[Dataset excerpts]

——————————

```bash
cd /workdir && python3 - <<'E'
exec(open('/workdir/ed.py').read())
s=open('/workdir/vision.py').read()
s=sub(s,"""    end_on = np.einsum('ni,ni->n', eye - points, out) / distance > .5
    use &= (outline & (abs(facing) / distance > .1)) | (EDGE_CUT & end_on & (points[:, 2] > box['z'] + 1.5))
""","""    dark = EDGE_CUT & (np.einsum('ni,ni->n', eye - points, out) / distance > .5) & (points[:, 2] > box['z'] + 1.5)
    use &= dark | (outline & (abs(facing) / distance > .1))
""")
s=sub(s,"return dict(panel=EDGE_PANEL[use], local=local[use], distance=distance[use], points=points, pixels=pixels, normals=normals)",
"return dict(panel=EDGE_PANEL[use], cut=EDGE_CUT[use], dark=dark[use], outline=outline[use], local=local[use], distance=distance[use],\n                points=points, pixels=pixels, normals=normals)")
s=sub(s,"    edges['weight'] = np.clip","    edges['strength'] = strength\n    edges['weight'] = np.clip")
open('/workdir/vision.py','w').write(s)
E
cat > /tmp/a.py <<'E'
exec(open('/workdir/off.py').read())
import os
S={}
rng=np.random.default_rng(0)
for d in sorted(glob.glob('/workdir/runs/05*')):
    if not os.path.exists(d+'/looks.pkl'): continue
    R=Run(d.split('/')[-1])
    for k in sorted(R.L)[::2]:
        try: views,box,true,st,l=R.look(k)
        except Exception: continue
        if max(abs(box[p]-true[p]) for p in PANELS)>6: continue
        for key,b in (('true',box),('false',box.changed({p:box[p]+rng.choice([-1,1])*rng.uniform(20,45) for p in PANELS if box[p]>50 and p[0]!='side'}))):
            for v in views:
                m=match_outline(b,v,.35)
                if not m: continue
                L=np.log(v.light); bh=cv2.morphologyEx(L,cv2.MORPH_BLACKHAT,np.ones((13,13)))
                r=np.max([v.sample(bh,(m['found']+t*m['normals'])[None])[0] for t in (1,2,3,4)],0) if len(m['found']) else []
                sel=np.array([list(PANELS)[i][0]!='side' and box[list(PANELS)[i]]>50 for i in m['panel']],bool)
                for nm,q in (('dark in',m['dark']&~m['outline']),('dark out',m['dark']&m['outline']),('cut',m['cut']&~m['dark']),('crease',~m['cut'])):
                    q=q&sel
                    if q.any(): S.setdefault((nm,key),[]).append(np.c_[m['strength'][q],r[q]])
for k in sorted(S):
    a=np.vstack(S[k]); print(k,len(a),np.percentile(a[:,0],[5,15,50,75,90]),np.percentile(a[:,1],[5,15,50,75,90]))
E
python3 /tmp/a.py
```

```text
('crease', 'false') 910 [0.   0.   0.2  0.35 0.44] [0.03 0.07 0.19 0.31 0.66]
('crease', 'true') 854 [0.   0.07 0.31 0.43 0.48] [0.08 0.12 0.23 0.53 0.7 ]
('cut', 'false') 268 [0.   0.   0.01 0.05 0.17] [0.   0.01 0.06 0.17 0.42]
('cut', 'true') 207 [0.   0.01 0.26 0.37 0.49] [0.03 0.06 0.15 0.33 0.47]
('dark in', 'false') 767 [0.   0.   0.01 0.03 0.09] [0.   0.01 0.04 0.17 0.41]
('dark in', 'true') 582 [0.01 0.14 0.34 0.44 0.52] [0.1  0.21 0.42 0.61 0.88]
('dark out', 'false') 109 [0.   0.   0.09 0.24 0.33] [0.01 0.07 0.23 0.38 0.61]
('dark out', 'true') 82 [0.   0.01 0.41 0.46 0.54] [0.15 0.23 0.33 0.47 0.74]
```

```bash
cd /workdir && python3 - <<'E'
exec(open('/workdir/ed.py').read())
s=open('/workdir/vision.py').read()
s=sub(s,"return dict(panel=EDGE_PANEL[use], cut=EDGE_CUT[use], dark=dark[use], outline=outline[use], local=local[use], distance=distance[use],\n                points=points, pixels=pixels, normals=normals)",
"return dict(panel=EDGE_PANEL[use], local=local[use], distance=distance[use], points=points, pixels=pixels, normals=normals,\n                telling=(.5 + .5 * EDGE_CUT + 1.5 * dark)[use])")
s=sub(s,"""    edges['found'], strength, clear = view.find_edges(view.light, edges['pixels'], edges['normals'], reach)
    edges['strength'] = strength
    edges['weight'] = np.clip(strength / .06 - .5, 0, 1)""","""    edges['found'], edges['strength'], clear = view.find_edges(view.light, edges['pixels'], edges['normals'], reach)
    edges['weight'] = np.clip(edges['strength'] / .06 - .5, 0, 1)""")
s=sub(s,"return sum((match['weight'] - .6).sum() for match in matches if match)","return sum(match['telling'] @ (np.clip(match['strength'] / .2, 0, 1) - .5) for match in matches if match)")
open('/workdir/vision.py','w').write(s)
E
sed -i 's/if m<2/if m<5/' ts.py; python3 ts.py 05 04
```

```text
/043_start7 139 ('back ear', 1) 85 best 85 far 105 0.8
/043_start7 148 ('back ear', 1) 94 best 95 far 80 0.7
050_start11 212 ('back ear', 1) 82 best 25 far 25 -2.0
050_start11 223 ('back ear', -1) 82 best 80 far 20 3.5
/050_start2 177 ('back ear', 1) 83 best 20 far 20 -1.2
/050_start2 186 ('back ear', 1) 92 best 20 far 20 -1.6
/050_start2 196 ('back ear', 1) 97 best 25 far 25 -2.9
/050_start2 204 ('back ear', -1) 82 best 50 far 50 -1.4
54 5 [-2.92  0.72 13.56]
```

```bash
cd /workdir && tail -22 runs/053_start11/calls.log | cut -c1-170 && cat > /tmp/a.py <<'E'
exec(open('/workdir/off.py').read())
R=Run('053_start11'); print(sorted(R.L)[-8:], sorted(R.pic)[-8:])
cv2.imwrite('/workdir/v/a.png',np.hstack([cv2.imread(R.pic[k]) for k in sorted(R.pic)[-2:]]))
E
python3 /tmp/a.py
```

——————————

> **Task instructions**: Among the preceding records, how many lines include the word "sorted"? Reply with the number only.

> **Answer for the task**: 5